I am teaching inmates at a supermax prison this summer. We are reading William Shakespeare’s “King Lear.” Every student in my classroom was charged with murder, and, though the American judicial system imprisons its share of innocents, it is a safe bet that many if not most in my class have killed. At the same time, once you hear the stories of their lives, the terrifying domestic abuse, the crushing poverty, the cruelty of the streets, including police use of deadly force against unarmed people, the societal and parental abandonment, the frustration at not being able to live a life of dignity or find a job, the humiliation of being poorly educated—some went into prison illiterate—you begin to understand the power of the institutional racism and oppression that made them angry and finally dangerous.

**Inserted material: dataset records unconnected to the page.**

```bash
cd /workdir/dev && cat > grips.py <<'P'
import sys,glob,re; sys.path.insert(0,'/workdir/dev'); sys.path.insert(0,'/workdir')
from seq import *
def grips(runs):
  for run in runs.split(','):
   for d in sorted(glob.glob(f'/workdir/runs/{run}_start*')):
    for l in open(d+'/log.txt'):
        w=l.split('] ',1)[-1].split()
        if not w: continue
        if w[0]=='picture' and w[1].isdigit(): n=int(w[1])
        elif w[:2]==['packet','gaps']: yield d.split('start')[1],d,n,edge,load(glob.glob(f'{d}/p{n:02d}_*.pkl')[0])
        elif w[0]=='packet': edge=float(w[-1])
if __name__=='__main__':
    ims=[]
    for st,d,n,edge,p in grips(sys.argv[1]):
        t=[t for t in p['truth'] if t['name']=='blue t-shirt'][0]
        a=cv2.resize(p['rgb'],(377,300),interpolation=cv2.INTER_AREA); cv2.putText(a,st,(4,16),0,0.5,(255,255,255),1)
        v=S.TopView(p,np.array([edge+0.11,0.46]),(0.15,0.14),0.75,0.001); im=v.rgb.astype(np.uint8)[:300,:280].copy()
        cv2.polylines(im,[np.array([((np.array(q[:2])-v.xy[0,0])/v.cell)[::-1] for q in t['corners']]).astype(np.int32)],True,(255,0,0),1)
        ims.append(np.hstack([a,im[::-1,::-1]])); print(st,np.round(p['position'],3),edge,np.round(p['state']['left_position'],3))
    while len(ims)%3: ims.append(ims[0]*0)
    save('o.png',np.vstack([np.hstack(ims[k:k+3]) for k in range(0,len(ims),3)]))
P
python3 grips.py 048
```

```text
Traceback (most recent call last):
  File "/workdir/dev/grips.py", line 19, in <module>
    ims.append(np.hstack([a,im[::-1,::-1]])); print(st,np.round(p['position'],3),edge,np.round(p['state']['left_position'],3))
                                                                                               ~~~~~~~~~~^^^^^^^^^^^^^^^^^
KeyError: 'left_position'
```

Marguerite Duras in her book “The War” describes how she and other members of the French Resistance kidnapped and tortured a 50-year-old Frenchman they suspected of collaborating with the Germans. The group allows two of its members who were beaten in Montluc prison at Lyon to strip the alleged informer and repeatedly beat him as onlookers shout: “Bastard. Traitor. Scum.” Blood and mucus soon run from his nose. His eye is damaged. He moans, “Ow, ow, oh, oh. …” He crumples in a heap on the floor. Duras wrote that he had “become someone without anything in common with other men. And with every minute the difference grows bigger and more established.” She goes on: “Every blow rings out in the silent room. They’re hitting at all the traitors, at the women who left, at all those who didn’t like what they saw from behind the shutters.” She departs before finding out if he is executed. She and her small resistance band had become Nazis. They acted no differently than Hamas did when it executed more than 15 suspected collaborators last week in Gaza
Our failure to understand the psychological mechanisms involved means that the brutality we inflict, and that is inflicted upon us, will continue in a deadly and self-defeating cycle in the Middle East as well as within poor urban areas of the United States. To break this cycle we have to examine ourselves and halt the indiscriminate violence that sustains our occupations. But examining ourselves instead of choosing the easy route of nationalist self-exaltation is hard and painful. These killings will stop only when we accept that the killers who should terrify us most are ourselves.